You may want to read:
Several years ago, the members of Covenant Life Church (CLC) in Gaithersburg, MD, affirmed their leaders’ desire not to permit a parachurch ministry to rule over them. That para-ministry was Sovereign Grace Ministries, which they later rebranded as Sovereign Grace Churches.
CLC was the founding and flagship church within the family of churches called Sovereign Grace Ministries (SGM). CLC chose to sever their relationship with this ministry, which spanned thirty years. This development was significant within SGM as well as the evangelical community. During the early 2000s, SGM had enjoyed uninterrupted favor and privilege among many evangelicals.

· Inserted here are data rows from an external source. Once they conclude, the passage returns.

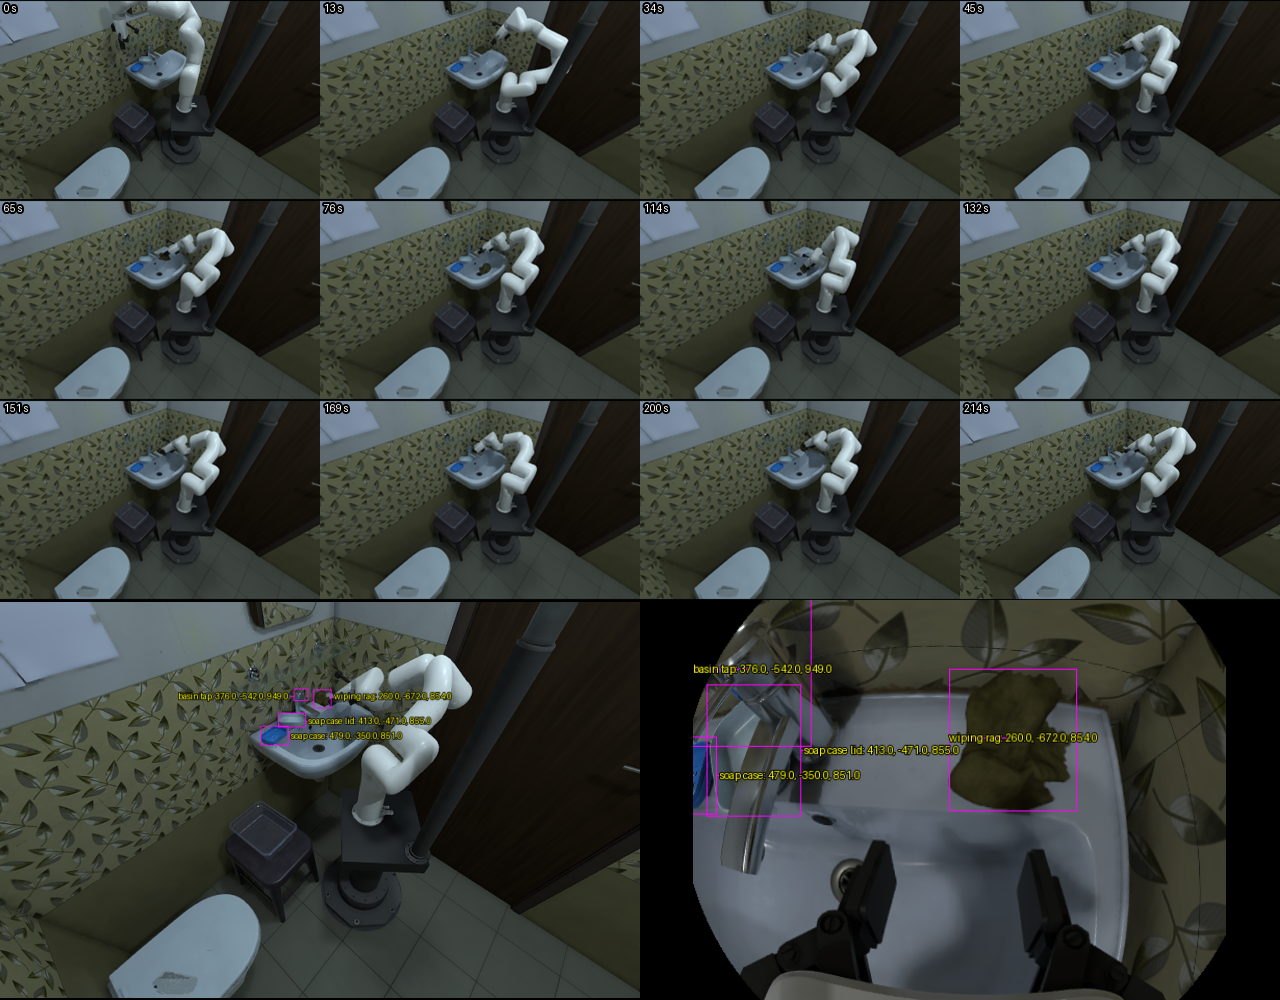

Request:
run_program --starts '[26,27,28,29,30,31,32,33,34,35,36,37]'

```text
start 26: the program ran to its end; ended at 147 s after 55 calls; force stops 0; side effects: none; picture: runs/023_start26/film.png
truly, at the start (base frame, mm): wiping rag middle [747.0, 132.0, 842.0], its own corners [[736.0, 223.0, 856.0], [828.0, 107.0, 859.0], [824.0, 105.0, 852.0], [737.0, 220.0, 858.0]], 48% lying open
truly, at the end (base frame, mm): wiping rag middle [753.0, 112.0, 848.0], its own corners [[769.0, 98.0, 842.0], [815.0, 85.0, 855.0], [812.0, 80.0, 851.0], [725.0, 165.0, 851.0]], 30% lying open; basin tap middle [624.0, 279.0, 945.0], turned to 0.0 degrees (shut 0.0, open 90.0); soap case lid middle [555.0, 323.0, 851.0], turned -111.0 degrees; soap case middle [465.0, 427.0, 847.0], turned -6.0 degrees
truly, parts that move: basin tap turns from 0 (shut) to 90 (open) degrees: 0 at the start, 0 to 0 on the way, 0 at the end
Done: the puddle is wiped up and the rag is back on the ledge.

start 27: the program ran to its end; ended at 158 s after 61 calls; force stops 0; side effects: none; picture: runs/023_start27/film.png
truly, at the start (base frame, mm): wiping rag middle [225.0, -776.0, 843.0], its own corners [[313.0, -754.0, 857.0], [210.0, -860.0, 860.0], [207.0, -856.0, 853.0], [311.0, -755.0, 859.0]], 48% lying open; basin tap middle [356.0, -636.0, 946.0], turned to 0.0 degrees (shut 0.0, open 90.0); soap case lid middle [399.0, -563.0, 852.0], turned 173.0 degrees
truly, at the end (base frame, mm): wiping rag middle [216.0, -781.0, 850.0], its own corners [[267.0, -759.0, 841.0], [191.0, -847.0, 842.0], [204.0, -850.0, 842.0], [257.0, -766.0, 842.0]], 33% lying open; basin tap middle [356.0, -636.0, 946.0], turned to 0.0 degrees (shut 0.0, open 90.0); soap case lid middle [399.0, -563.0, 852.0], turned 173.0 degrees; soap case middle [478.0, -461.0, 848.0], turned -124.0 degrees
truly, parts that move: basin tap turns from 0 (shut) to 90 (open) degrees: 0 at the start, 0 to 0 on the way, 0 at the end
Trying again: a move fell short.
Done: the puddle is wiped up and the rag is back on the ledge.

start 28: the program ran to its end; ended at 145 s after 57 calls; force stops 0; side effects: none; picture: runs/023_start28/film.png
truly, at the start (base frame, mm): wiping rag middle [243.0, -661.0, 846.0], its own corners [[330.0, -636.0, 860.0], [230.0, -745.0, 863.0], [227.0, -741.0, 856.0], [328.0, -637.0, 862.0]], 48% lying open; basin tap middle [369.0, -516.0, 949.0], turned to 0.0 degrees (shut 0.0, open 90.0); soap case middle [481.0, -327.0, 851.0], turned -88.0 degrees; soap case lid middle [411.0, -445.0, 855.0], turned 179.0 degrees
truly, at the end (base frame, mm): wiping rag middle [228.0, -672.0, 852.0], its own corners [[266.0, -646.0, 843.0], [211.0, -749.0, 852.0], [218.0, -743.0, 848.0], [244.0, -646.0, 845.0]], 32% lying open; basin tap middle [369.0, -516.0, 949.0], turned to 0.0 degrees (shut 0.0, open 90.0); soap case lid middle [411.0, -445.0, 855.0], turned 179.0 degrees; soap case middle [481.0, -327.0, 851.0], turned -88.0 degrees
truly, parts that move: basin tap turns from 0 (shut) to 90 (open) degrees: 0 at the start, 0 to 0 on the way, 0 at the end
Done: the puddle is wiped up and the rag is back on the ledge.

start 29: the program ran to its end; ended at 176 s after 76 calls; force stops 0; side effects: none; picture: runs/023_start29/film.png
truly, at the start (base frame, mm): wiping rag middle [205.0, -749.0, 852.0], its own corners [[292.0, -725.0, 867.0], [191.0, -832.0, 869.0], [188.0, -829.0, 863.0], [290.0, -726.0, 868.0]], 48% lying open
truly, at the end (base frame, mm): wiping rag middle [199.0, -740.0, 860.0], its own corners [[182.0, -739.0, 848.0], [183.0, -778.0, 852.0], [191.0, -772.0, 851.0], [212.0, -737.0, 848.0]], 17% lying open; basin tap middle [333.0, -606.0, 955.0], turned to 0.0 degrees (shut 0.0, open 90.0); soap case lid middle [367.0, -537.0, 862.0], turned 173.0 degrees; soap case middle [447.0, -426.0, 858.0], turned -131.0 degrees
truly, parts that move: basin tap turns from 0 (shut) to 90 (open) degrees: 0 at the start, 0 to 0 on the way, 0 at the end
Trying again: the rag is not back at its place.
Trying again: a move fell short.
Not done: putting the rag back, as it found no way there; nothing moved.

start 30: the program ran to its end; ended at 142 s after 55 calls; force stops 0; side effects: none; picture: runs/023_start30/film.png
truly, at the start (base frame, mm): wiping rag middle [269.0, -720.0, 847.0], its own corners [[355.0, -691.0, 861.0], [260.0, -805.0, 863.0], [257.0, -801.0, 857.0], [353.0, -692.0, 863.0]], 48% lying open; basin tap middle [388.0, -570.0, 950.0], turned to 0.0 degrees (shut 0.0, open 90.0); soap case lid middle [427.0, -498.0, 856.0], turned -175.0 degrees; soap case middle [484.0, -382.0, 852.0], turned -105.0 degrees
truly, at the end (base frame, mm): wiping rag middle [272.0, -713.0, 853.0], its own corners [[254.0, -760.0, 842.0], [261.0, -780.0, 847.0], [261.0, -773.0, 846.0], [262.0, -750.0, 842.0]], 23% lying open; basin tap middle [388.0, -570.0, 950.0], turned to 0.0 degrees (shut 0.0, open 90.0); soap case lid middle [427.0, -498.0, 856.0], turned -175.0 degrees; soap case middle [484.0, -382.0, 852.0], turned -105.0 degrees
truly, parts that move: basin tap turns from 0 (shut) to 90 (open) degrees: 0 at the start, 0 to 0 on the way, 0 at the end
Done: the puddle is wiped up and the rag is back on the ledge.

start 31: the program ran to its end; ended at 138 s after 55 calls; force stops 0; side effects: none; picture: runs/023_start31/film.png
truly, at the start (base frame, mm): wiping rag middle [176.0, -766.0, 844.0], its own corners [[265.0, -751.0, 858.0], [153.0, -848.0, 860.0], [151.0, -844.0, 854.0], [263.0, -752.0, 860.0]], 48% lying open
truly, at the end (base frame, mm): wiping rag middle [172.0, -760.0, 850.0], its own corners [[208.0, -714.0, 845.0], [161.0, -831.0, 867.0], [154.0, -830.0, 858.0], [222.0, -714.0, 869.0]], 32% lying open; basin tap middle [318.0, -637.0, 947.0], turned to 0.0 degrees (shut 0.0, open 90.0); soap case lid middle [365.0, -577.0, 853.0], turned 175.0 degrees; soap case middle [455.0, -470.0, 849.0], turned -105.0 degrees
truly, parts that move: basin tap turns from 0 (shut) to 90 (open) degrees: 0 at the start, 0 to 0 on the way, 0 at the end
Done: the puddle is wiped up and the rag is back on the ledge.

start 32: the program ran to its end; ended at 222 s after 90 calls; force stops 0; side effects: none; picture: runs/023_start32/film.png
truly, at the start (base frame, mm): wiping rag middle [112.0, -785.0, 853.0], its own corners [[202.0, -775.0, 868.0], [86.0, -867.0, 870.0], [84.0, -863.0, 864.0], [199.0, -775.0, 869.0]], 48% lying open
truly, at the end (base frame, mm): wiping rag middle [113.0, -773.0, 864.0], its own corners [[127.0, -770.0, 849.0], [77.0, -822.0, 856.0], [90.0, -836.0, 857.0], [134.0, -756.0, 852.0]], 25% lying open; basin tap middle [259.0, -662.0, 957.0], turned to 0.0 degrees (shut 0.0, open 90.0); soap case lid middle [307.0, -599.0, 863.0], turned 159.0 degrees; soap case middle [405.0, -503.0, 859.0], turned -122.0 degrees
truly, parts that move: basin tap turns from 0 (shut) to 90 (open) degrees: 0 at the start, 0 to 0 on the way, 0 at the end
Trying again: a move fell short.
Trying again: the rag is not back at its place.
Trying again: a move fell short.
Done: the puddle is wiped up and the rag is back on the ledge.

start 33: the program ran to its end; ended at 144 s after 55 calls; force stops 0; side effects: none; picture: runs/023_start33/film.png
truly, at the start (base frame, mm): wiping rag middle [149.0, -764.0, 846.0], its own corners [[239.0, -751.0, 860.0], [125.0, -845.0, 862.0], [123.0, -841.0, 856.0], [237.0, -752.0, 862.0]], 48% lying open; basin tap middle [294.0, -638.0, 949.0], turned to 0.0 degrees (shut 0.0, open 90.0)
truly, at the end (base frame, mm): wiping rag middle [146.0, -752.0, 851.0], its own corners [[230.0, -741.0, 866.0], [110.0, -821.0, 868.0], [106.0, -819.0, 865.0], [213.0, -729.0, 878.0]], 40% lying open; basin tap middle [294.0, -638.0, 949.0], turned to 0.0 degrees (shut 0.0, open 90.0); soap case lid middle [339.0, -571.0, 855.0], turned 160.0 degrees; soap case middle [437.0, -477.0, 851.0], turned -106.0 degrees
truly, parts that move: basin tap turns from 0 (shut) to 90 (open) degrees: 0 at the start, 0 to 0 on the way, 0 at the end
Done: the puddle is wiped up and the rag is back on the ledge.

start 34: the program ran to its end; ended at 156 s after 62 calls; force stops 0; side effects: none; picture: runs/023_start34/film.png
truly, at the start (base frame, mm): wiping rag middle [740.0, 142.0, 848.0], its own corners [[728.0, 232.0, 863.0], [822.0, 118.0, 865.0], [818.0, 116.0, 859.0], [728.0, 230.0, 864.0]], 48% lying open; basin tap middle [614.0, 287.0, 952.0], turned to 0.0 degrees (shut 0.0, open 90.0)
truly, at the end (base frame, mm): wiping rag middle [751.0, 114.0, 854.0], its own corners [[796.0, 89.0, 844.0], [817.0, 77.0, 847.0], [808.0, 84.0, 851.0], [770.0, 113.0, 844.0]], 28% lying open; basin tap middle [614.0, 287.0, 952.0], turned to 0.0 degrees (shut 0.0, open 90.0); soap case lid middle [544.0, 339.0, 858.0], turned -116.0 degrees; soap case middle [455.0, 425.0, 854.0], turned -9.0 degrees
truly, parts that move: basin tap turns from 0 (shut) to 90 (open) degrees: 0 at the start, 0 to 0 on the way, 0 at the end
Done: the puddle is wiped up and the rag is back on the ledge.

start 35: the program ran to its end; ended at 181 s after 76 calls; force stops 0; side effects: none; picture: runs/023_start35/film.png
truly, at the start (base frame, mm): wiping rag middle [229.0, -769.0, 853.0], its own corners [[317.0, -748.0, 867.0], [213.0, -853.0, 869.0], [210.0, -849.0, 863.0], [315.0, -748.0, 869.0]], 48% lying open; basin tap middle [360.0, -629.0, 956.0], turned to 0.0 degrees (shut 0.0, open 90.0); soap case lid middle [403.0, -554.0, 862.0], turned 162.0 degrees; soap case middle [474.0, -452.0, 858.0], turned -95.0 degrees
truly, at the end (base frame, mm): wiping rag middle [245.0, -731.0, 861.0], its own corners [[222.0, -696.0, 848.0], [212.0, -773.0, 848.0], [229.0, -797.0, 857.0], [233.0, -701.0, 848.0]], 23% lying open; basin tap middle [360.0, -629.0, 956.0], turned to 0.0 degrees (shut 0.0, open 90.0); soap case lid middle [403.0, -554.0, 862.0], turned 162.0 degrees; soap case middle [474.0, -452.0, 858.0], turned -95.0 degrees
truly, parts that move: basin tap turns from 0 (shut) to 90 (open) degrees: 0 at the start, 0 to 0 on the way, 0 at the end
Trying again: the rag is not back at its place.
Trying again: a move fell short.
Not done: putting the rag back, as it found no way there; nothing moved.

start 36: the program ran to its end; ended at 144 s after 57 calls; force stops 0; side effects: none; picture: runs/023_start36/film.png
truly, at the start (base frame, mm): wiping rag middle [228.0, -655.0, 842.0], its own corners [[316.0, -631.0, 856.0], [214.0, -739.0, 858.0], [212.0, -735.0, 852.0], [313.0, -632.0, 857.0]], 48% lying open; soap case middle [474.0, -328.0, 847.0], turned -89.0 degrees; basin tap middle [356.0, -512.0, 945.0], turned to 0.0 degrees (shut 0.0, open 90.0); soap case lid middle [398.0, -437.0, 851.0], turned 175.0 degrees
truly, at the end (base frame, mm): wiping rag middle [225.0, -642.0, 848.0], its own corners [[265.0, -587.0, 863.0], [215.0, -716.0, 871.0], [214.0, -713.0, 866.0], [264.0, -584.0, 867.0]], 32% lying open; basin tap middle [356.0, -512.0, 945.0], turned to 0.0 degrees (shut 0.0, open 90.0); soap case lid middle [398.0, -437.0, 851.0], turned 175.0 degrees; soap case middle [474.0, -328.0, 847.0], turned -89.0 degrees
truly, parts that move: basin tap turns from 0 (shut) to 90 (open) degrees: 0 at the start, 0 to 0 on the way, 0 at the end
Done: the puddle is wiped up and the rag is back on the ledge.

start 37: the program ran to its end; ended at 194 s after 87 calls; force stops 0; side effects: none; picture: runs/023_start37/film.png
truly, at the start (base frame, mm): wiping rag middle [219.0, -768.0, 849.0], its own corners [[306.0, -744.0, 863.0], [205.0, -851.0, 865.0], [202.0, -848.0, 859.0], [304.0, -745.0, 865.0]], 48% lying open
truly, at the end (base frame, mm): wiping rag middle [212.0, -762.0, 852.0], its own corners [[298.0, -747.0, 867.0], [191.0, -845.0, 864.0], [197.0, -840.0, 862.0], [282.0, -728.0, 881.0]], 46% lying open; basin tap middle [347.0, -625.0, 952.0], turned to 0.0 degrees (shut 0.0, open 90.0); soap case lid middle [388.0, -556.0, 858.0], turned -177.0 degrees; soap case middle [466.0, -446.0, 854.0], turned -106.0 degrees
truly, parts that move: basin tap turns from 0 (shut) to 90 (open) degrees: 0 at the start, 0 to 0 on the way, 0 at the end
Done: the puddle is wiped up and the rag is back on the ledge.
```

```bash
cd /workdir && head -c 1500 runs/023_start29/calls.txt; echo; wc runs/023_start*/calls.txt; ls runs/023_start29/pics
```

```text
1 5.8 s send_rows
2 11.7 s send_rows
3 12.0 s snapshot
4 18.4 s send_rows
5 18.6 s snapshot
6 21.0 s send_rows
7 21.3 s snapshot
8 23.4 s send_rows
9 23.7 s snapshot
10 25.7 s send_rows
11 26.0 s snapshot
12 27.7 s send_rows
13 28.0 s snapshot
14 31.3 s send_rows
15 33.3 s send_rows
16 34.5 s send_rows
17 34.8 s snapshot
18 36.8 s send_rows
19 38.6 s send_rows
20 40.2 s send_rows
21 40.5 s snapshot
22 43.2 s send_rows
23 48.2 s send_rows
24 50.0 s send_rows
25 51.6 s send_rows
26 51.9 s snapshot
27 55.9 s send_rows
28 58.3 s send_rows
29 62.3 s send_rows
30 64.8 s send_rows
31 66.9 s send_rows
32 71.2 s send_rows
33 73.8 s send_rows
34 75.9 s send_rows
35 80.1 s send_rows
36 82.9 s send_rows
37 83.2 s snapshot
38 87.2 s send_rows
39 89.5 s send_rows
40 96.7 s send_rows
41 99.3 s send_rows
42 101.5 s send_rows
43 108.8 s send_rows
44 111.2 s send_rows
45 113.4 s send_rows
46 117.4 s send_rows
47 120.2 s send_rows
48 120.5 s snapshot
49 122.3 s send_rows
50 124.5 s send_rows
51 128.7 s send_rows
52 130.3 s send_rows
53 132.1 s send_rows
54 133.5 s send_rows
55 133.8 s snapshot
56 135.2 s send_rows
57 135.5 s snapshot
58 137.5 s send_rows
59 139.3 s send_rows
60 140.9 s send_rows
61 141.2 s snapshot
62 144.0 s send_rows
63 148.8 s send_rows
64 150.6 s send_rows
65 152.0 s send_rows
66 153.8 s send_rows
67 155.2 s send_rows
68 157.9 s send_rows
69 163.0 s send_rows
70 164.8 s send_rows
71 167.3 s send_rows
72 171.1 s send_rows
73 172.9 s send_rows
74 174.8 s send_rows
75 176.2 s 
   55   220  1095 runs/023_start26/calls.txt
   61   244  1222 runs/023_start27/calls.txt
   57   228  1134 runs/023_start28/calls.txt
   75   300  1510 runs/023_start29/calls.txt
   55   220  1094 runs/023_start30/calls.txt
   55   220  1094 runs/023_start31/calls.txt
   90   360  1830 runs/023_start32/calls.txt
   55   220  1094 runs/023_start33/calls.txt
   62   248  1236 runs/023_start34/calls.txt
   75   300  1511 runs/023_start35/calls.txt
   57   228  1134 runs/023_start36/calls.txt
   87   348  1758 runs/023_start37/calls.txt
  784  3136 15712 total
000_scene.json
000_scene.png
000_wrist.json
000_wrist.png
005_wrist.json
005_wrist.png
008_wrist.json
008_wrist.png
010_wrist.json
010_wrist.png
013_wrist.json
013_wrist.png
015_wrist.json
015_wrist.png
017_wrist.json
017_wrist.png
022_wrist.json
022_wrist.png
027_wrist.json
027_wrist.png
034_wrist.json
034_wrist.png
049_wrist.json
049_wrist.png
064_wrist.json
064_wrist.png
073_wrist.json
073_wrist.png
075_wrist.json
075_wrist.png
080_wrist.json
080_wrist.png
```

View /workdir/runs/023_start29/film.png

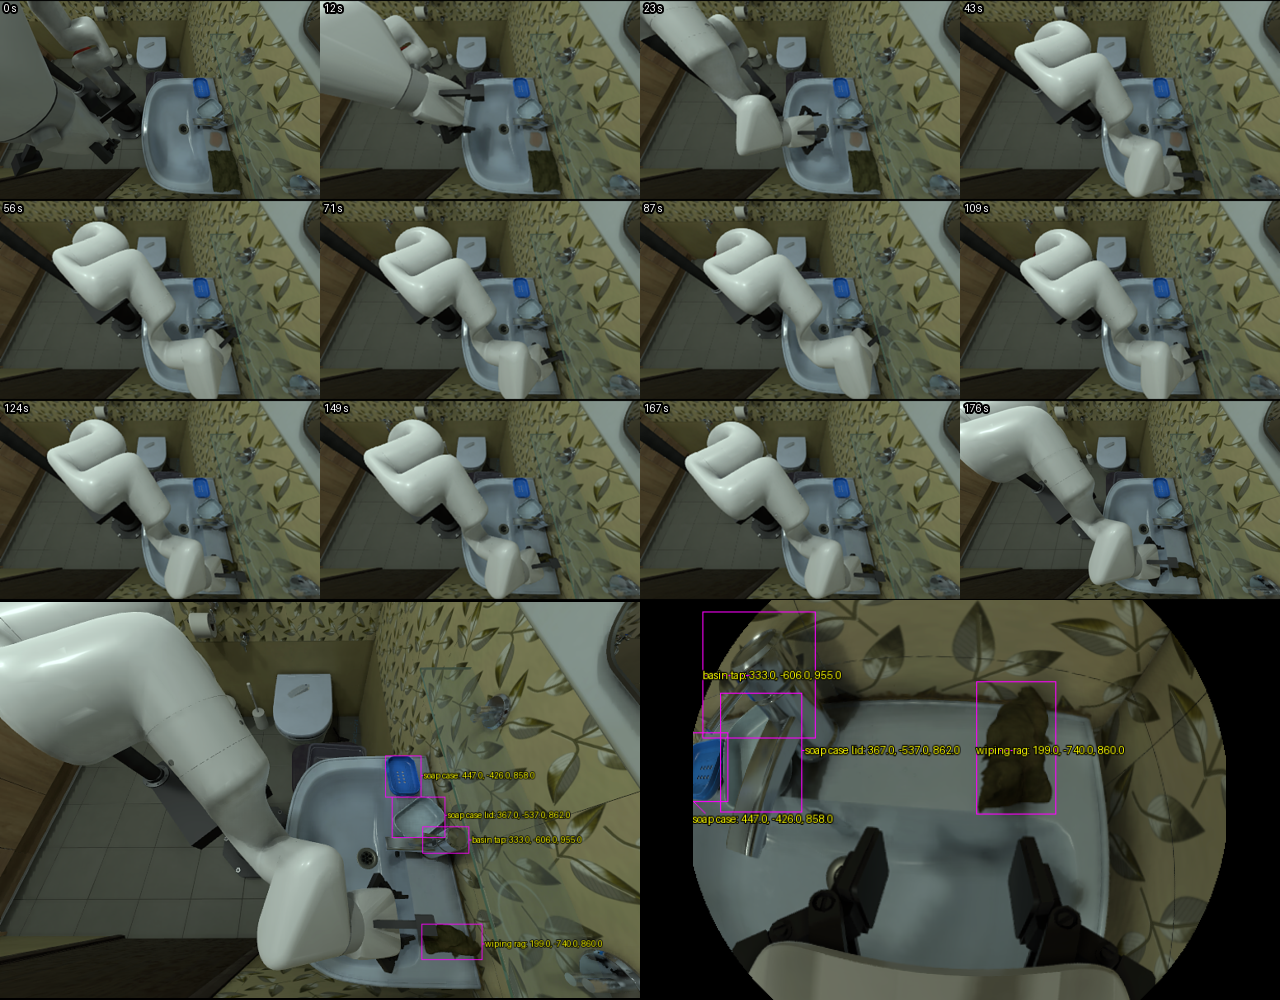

For the founding church (CLC), which hosted most of SGM’s conferences as well as housed SGM’s Pastor’s College and administrative offices, to leave was no small matter. According to the CLC website, they were “going in a different direction from that of Sovereign Grace Ministries (SGM), the organization that was launched within our church and whose leaders have played a foundational role in the life of our church.”
God’s Word supports CLC’s decision. There are no instances or conditions in the New Testament where a non-local church entity should exercise and have ongoing authority over a local church. A biblical purpose for a parachurch organization is to cooperate with and help supplement what God has called the local church to do.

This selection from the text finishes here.